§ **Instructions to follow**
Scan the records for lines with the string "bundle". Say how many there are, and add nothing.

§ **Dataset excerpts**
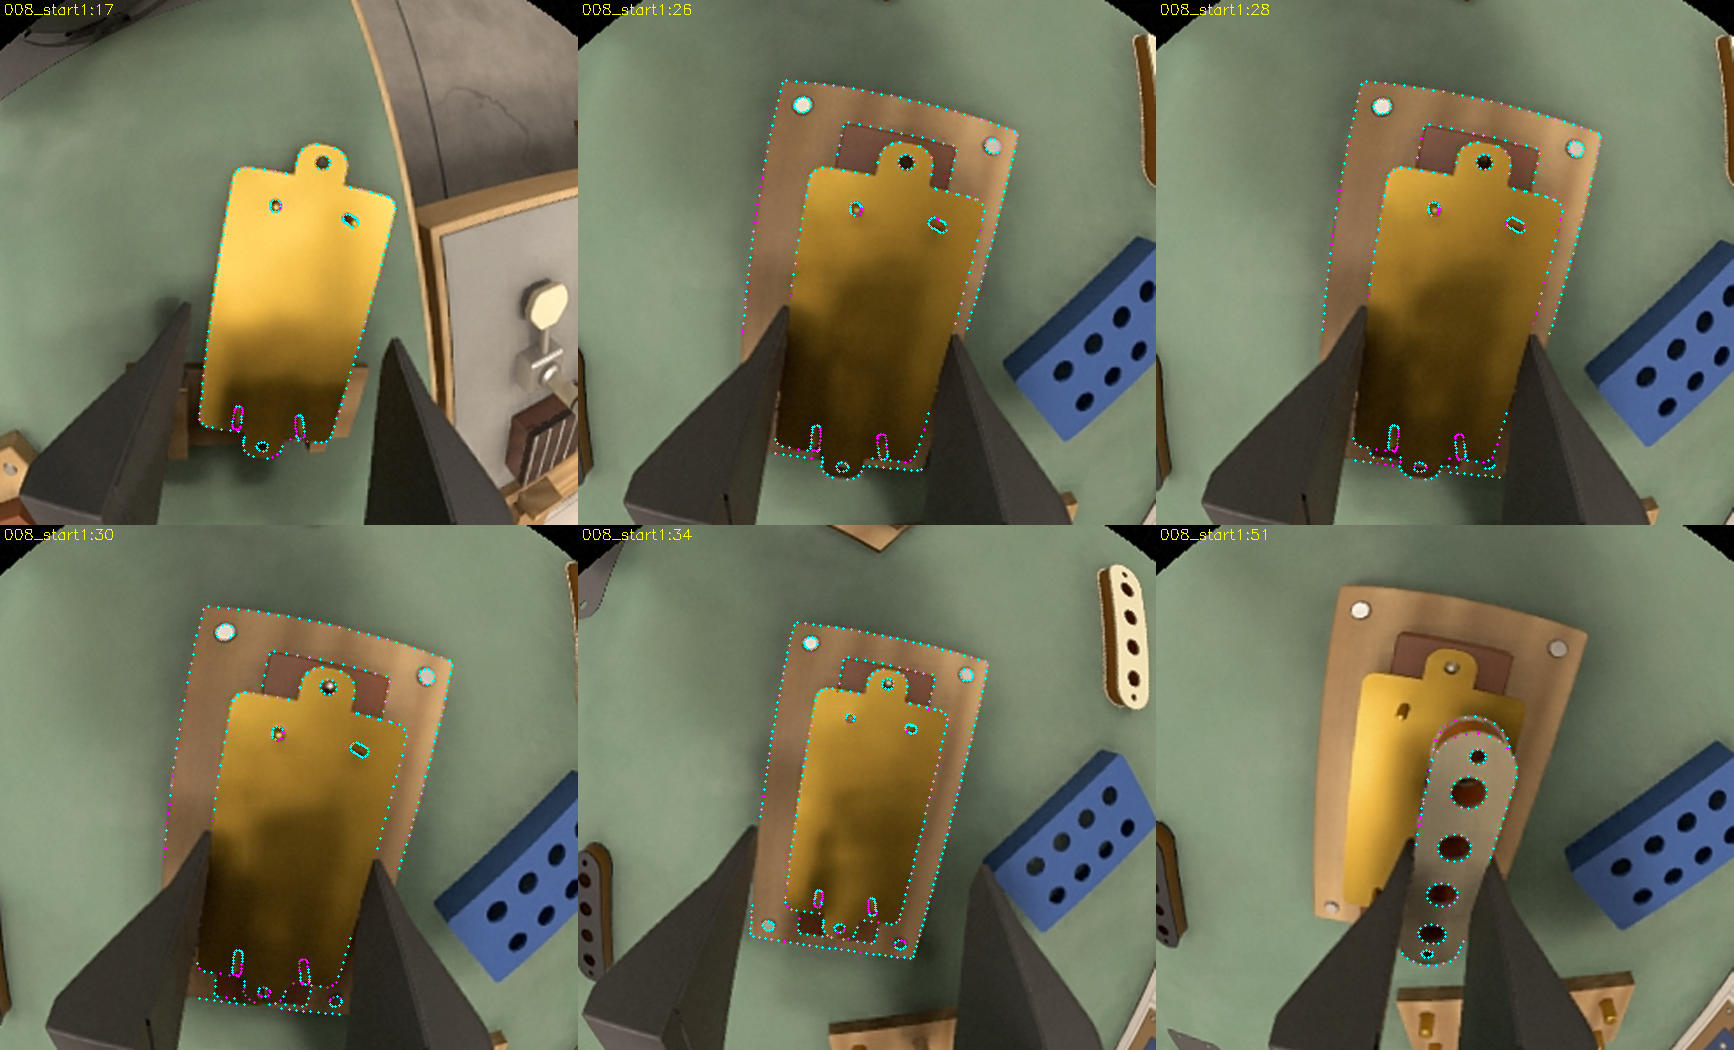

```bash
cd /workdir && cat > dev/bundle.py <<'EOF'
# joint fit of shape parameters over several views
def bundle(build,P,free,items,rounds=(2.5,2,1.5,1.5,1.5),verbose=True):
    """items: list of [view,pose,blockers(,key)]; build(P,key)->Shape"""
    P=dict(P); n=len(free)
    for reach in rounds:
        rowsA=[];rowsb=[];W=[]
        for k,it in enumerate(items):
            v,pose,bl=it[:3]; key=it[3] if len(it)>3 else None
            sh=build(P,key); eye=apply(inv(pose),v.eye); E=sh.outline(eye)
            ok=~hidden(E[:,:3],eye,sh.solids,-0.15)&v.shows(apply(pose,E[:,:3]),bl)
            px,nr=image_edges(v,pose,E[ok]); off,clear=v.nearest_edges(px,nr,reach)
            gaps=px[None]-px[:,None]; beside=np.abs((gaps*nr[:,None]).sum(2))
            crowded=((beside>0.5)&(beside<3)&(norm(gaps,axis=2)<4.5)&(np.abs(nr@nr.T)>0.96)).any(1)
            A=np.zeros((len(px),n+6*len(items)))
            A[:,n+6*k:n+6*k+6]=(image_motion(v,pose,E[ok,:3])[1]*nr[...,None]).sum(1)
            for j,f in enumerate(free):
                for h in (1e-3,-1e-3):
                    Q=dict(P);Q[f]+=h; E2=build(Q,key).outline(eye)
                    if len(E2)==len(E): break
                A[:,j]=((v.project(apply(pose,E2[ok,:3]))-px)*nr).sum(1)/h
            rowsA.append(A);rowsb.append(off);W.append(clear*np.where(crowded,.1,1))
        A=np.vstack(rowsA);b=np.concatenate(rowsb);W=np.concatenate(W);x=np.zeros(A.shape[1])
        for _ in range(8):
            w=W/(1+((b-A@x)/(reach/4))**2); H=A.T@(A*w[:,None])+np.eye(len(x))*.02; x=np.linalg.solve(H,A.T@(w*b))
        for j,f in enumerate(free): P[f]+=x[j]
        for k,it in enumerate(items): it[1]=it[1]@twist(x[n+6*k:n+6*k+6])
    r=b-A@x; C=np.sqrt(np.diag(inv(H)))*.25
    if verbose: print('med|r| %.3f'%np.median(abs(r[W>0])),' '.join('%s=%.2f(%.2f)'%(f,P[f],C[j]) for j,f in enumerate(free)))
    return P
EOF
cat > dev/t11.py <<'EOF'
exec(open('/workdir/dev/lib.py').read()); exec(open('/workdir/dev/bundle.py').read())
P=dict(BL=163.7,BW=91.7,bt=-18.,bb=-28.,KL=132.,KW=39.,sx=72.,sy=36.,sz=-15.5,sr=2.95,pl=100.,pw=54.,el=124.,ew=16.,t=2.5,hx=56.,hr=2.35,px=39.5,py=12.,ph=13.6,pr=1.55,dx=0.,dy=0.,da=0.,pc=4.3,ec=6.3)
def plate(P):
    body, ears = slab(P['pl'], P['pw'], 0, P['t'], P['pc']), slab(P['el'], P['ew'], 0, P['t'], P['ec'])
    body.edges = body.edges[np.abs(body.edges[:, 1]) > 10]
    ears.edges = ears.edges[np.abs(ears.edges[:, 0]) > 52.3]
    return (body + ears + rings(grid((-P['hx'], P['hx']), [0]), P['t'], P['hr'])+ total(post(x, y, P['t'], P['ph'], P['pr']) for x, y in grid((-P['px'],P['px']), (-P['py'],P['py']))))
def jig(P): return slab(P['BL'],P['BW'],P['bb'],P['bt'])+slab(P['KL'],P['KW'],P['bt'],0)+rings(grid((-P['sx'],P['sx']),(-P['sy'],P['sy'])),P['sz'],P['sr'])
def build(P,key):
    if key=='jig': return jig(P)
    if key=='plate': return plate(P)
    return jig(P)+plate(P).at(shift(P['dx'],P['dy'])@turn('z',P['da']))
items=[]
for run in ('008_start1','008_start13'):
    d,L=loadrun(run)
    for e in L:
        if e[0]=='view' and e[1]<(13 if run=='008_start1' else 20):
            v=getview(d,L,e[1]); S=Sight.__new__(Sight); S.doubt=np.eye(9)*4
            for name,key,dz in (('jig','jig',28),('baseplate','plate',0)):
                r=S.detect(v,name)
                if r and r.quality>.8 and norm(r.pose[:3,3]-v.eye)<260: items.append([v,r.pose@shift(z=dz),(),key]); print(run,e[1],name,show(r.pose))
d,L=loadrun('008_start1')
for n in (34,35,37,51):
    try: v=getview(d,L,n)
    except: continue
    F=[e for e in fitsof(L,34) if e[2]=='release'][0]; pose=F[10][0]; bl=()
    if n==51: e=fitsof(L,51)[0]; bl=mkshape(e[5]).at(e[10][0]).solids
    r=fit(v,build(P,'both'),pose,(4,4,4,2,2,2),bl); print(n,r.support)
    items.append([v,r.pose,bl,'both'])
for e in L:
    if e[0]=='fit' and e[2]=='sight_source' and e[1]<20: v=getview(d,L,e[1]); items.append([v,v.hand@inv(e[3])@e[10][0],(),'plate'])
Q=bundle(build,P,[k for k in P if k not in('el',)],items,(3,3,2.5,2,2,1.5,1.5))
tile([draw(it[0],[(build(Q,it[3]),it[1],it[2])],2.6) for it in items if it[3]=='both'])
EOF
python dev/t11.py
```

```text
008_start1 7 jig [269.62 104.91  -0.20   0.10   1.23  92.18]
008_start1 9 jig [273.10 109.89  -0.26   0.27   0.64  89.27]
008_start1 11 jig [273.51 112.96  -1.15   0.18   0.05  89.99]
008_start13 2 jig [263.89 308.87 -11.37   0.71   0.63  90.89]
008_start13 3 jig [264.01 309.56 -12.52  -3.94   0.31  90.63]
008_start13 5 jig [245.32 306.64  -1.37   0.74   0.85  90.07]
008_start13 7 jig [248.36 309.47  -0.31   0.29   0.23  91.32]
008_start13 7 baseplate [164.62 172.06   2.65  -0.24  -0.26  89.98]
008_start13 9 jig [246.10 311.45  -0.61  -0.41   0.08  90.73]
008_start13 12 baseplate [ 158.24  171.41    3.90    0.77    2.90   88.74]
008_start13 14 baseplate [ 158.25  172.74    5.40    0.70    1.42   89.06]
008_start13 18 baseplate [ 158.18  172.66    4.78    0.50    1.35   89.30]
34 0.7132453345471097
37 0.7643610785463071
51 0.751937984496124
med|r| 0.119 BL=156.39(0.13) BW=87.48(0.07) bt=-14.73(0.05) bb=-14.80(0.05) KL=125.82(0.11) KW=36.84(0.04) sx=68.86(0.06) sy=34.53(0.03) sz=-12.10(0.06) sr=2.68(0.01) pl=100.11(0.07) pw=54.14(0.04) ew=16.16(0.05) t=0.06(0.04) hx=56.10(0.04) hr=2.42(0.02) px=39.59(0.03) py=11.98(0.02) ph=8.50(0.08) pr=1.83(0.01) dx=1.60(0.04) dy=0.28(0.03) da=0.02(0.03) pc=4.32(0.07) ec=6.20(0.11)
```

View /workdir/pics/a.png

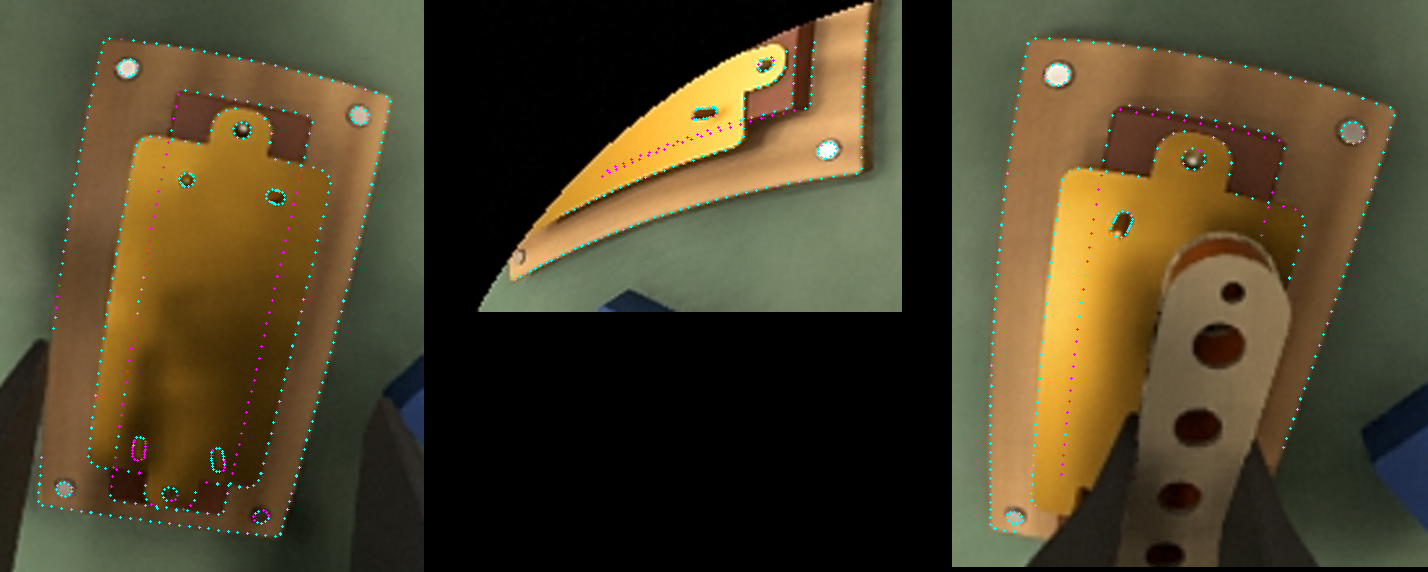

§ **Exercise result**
4